Till June 2014 - when the State utility handed over the distribution rights of the historic town to the Kolkata-headquartered company – Kumar’s life was at the mercy of a local diesel generator operator.

The grid power that was available for hardly eight odd hours was used in running the water pump, charging the inverter and other electricity guzzler equipment.

Tapping either the bare conductors, passing through the mahalla, or tampering with the meter ensured his monthly bills are kept at lowest minimum of ₹180 for 40 units.

South Bihar Power Distribution Company (SBPDCL) was free to raise a higher bill but at its own peril. In the absence of premises number, Kumar was free to overlook the bill or grease a few palms to get another connection issued to “Subodh Kumar, Gaya”.

The age old practice is now up for a revision. Disruptions notwithstanding, Kumar and his neighbours now gets grid supplies for majority of the day, so much so that the diesel generator operator is on a wind up mode. But improved supplies came at a cost.

Theft is stopped by replacing bare conductors by insulated ones. Tampering with the meter is no longer easy. And, the customer ID now serves the dual purpose of premises number.
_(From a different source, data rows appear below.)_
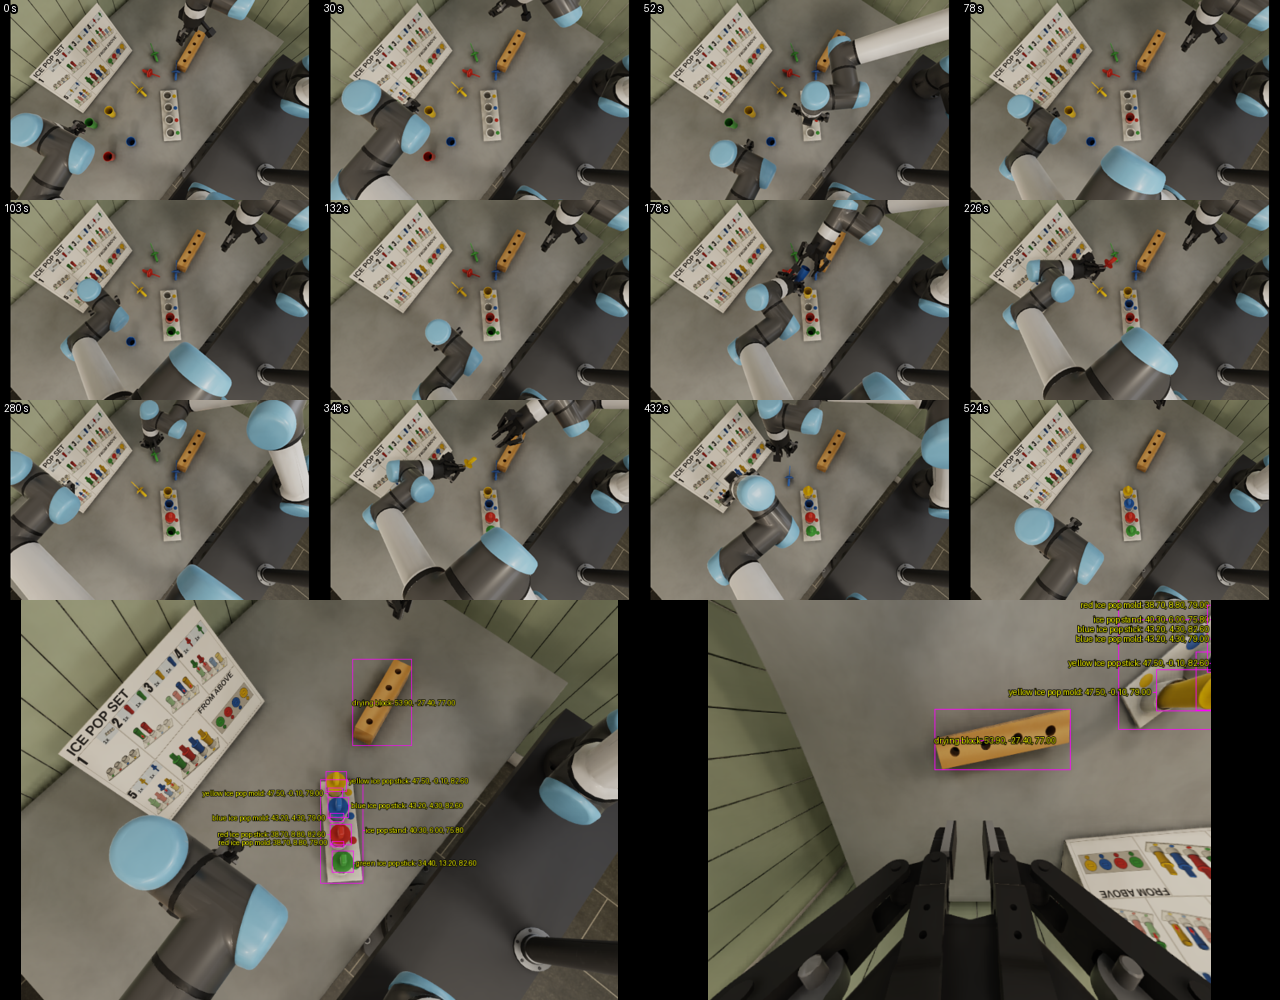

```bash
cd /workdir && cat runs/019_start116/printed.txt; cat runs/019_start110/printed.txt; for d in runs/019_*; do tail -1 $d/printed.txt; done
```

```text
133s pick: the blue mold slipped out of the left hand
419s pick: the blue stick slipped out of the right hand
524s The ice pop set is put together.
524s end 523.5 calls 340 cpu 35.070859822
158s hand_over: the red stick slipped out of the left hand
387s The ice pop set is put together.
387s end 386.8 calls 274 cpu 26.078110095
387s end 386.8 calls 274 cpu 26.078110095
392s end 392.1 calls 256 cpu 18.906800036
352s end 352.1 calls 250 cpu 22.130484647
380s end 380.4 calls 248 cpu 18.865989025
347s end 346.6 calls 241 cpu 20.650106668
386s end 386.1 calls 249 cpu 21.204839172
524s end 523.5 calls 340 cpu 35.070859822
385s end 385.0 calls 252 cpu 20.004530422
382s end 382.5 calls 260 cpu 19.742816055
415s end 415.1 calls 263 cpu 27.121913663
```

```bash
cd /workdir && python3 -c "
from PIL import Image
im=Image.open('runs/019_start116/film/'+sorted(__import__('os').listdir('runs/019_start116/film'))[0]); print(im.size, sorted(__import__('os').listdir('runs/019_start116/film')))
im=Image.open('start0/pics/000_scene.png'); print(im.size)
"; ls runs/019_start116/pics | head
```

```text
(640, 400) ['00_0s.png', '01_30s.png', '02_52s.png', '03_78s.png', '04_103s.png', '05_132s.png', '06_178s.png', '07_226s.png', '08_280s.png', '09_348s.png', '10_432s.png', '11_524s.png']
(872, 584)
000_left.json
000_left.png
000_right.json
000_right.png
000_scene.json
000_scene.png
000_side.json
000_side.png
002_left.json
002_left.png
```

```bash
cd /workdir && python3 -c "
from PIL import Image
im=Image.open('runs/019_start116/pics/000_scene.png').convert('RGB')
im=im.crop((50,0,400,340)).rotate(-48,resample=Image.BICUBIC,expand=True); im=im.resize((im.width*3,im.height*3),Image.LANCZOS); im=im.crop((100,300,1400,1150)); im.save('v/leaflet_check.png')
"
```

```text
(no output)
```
There is no free lunch for Kumar. He is now forking out ₹700-800 or more a month.

Distribution reforms

To overcome 70-80 per cent per cent transmission and distribution loss (read theft) and archaic power infrastructure; the Nitish Kumar government in Bihar initiated distribution reforms a couple of years ago.

In the first phase of the initiative, distribution rights of Gaya and Bhagalpur in South Bihar and Mujaffarpur in North Bihar were auctioned last year to SREI’s Hemant Kanoria controlled India Power, SPML Infra and Smart Utilities of Essel Group, respectively.

While franchise’s promised annual investments in power infrastructure, to safeguard them from high leakages the state utility promised to raise the cost of supplies to franchise in a graded manner. India Power for example is offered a five year window to pay from ₹1.70 a unit to ₹5.40 a unit. This is against the average realization of ₹4.35 a unit from the end consumer. As part of its strategy to change consumer habits, India power first focussed on ensuring round the clock availability of electricity. The change is reflected in the rise in monthly power consumption of Gaya from 22-25 million unit to 55 million unit (200 Mw daily peak demand) since June last year. On the flipside, it created a gaping hole in the franchise’s balancesheet.

Though sales realisation improved from 20 per cent to 40 per cent of 200 MW peak supplies; unrealised sales volume increased from 20 million units to over 30 million units a month. The operational loss is at ₹1.5 crore a month.

The company will invest ₹35 crore this fiscal to replace nearly one-third of urban distribution network by insulated cables and install digital metres.

The writer was in Gaya at the invitation of India Power.